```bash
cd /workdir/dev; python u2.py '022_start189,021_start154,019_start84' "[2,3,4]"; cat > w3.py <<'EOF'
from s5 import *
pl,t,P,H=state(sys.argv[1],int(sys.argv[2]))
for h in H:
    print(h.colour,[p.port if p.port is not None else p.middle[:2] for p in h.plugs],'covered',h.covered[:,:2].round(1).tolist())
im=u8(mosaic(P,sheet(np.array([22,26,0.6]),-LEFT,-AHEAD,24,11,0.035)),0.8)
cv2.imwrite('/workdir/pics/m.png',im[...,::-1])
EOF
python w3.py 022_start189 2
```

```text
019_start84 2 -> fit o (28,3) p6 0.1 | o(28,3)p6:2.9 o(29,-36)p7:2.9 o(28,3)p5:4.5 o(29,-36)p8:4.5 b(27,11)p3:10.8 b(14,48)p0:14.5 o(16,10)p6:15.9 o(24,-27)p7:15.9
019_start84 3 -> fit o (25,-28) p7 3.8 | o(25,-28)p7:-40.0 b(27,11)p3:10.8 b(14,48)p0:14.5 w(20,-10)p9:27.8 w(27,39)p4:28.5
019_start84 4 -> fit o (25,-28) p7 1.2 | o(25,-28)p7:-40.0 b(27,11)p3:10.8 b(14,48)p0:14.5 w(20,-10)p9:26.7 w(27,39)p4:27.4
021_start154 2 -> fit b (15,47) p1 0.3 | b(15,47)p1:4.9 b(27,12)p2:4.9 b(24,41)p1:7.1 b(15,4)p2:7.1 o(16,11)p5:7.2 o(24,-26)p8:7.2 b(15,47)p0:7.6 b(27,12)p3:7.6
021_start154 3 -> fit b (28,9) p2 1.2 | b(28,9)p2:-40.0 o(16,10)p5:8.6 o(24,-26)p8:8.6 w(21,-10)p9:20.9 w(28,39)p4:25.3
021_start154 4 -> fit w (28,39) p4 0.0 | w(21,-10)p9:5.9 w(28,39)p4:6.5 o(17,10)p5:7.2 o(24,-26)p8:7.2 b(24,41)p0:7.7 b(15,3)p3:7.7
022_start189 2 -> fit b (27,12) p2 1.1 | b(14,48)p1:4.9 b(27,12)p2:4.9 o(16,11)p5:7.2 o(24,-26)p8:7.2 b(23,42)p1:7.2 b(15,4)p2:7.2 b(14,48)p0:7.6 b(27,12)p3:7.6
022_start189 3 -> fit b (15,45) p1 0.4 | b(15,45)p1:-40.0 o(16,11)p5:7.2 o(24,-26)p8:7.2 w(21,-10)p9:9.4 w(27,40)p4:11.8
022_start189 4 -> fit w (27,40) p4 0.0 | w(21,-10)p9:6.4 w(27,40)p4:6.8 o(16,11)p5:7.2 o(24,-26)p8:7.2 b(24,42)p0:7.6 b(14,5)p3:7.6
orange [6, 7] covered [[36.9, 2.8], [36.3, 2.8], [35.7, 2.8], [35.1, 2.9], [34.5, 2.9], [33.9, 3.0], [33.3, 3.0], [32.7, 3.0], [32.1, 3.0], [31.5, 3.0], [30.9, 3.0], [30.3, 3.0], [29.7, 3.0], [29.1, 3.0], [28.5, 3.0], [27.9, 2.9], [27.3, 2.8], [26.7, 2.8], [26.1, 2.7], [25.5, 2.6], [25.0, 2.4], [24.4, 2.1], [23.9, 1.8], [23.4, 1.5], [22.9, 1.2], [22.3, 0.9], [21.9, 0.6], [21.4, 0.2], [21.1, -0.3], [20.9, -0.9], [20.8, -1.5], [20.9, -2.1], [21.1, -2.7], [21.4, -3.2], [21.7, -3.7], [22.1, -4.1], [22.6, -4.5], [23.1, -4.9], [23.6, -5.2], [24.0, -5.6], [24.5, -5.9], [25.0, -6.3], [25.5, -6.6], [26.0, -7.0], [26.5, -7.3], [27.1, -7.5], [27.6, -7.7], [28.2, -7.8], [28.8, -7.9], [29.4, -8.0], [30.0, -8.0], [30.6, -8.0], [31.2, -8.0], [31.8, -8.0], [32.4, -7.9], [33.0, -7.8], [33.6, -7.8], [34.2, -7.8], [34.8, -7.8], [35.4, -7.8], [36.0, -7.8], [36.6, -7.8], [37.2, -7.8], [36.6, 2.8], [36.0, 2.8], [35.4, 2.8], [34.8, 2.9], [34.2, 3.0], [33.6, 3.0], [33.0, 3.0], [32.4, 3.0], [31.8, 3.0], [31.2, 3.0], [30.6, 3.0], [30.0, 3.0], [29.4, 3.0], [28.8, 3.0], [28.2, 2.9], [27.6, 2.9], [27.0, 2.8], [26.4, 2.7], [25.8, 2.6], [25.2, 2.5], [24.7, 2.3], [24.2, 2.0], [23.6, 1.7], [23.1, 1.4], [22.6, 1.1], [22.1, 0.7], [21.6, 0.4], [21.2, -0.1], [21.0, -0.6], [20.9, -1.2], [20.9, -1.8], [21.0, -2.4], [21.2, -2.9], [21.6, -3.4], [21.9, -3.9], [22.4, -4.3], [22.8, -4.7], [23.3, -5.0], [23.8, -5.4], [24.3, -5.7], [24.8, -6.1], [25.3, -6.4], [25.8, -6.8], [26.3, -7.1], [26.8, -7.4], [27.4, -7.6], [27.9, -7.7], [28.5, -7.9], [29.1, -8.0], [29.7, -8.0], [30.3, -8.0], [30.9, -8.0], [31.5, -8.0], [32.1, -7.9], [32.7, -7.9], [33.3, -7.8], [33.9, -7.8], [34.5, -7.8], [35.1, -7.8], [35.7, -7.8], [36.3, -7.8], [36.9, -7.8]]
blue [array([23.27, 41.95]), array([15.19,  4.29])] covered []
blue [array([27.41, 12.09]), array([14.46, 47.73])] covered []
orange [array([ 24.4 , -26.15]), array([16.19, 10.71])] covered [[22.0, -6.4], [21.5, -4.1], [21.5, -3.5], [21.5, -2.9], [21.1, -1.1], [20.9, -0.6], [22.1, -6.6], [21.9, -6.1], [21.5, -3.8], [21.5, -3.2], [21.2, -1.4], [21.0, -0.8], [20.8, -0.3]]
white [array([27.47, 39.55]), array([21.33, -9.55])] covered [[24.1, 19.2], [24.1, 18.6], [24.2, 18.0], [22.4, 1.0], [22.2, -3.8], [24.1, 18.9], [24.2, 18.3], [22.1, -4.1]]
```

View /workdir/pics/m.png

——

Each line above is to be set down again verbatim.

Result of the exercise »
```bash
cd /workdir/dev; python u2.py '022_start189,021_start154,019_start84' "[2,3,4]"; cat > w3.py <<'EOF'
from s5 import *
pl,t,P,H=state(sys.argv[1],int(sys.argv[2]))
for h in H:
    print(h.colour,[p.port if p.port is not None else p.middle[:2] for p in h.plugs],'covered',h.covered[:,:2].round(1).tolist())
im=u8(mosaic(P,sheet(np.array([22,26,0.6]),-LEFT,-AHEAD,24,11,0.035)),0.8)
cv2.imwrite('/workdir/pics/m.png',im[...,::-1])
EOF
python w3.py 022_start189 2
```

```text
019_start84 2 -> fit o (28,3) p6 0.1 | o(28,3)p6:2.9 o(29,-36)p7:2.9 o(28,3)p5:4.5 o(29,-36)p8:4.5 b(27,11)p3:10.8 b(14,48)p0:14.5 o(16,10)p6:15.9 o(24,-27)p7:15.9
019_start84 3 -> fit o (25,-28) p7 3.8 | o(25,-28)p7:-40.0 b(27,11)p3:10.8 b(14,48)p0:14.5 w(20,-10)p9:27.8 w(27,39)p4:28.5
019_start84 4 -> fit o (25,-28) p7 1.2 | o(25,-28)p7:-40.0 b(27,11)p3:10.8 b(14,48)p0:14.5 w(20,-10)p9:26.7 w(27,39)p4:27.4
021_start154 2 -> fit b (15,47) p1 0.3 | b(15,47)p1:4.9 b(27,12)p2:4.9 b(24,41)p1:7.1 b(15,4)p2:7.1 o(16,11)p5:7.2 o(24,-26)p8:7.2 b(15,47)p0:7.6 b(27,12)p3:7.6
021_start154 3 -> fit b (28,9) p2 1.2 | b(28,9)p2:-40.0 o(16,10)p5:8.6 o(24,-26)p8:8.6 w(21,-10)p9:20.9 w(28,39)p4:25.3
021_start154 4 -> fit w (28,39) p4 0.0 | w(21,-10)p9:5.9 w(28,39)p4:6.5 o(17,10)p5:7.2 o(24,-26)p8:7.2 b(24,41)p0:7.7 b(15,3)p3:7.7
022_start189 2 -> fit b (27,12) p2 1.1 | b(14,48)p1:4.9 b(27,12)p2:4.9 o(16,11)p5:7.2 o(24,-26)p8:7.2 b(23,42)p1:7.2 b(15,4)p2:7.2 b(14,48)p0:7.6 b(27,12)p3:7.6
022_start189 3 -> fit b (15,45) p1 0.4 | b(15,45)p1:-40.0 o(16,11)p5:7.2 o(24,-26)p8:7.2 w(21,-10)p9:9.4 w(27,40)p4:11.8
022_start189 4 -> fit w (27,40) p4 0.0 | w(21,-10)p9:6.4 w(27,40)p4:6.8 o(16,11)p5:7.2 o(24,-26)p8:7.2 b(24,42)p0:7.6 b(14,5)p3:7.6
orange [6, 7] covered [[36.9, 2.8], [36.3, 2.8], [35.7, 2.8], [35.1, 2.9], [34.5, 2.9], [33.9, 3.0], [33.3, 3.0], [32.7, 3.0], [32.1, 3.0], [31.5, 3.0], [30.9, 3.0], [30.3, 3.0], [29.7, 3.0], [29.1, 3.0], [28.5, 3.0], [27.9, 2.9], [27.3, 2.8], [26.7, 2.8], [26.1, 2.7], [25.5, 2.6], [25.0, 2.4], [24.4, 2.1], [23.9, 1.8], [23.4, 1.5], [22.9, 1.2], [22.3, 0.9], [21.9, 0.6], [21.4, 0.2], [21.1, -0.3], [20.9, -0.9], [20.8, -1.5], [20.9, -2.1], [21.1, -2.7], [21.4, -3.2], [21.7, -3.7], [22.1, -4.1], [22.6, -4.5], [23.1, -4.9], [23.6, -5.2], [24.0, -5.6], [24.5, -5.9], [25.0, -6.3], [25.5, -6.6], [26.0, -7.0], [26.5, -7.3], [27.1, -7.5], [27.6, -7.7], [28.2, -7.8], [28.8, -7.9], [29.4, -8.0], [30.0, -8.0], [30.6, -8.0], [31.2, -8.0], [31.8, -8.0], [32.4, -7.9], [33.0, -7.8], [33.6, -7.8], [34.2, -7.8], [34.8, -7.8], [35.4, -7.8], [36.0, -7.8], [36.6, -7.8], [37.2, -7.8], [36.6, 2.8], [36.0, 2.8], [35.4, 2.8], [34.8, 2.9], [34.2, 3.0], [33.6, 3.0], [33.0, 3.0], [32.4, 3.0], [31.8, 3.0], [31.2, 3.0], [30.6, 3.0], [30.0, 3.0], [29.4, 3.0], [28.8, 3.0], [28.2, 2.9], [27.6, 2.9], [27.0, 2.8], [26.4, 2.7], [25.8, 2.6], [25.2, 2.5], [24.7, 2.3], [24.2, 2.0], [23.6, 1.7], [23.1, 1.4], [22.6, 1.1], [22.1, 0.7], [21.6, 0.4], [21.2, -0.1], [21.0, -0.6], [20.9, -1.2], [20.9, -1.8], [21.0, -2.4], [21.2, -2.9], [21.6, -3.4], [21.9, -3.9], [22.4, -4.3], [22.8, -4.7], [23.3, -5.0], [23.8, -5.4], [24.3, -5.7], [24.8, -6.1], [25.3, -6.4], [25.8, -6.8], [26.3, -7.1], [26.8, -7.4], [27.4, -7.6], [27.9, -7.7], [28.5, -7.9], [29.1, -8.0], [29.7, -8.0], [30.3, -8.0], [30.9, -8.0], [31.5, -8.0], [32.1, -7.9], [32.7, -7.9], [33.3, -7.8], [33.9, -7.8], [34.5, -7.8], [35.1, -7.8], [35.7, -7.8], [36.3, -7.8], [36.9, -7.8]]
blue [array([23.27, 41.95]), array([15.19,  4.29])] covered []
blue [array([27.41, 12.09]), array([14.46, 47.73])] covered []
orange [array([ 24.4 , -26.15]), array([16.19, 10.71])] covered [[22.0, -6.4], [21.5, -4.1], [21.5, -3.5], [21.5, -2.9], [21.1, -1.1], [20.9, -0.6], [22.1, -6.6], [21.9, -6.1], [21.5, -3.8], [21.5, -3.2], [21.2, -1.4], [21.0, -0.8], [20.8, -0.3]]
white [array([27.47, 39.55]), array([21.33, -9.55])] covered [[24.1, 19.2], [24.1, 18.6], [24.2, 18.0], [22.4, 1.0], [22.2, -3.8], [24.1, 18.9], [24.2, 18.3], [22.1, -4.1]]
```

View /workdir/pics/m.png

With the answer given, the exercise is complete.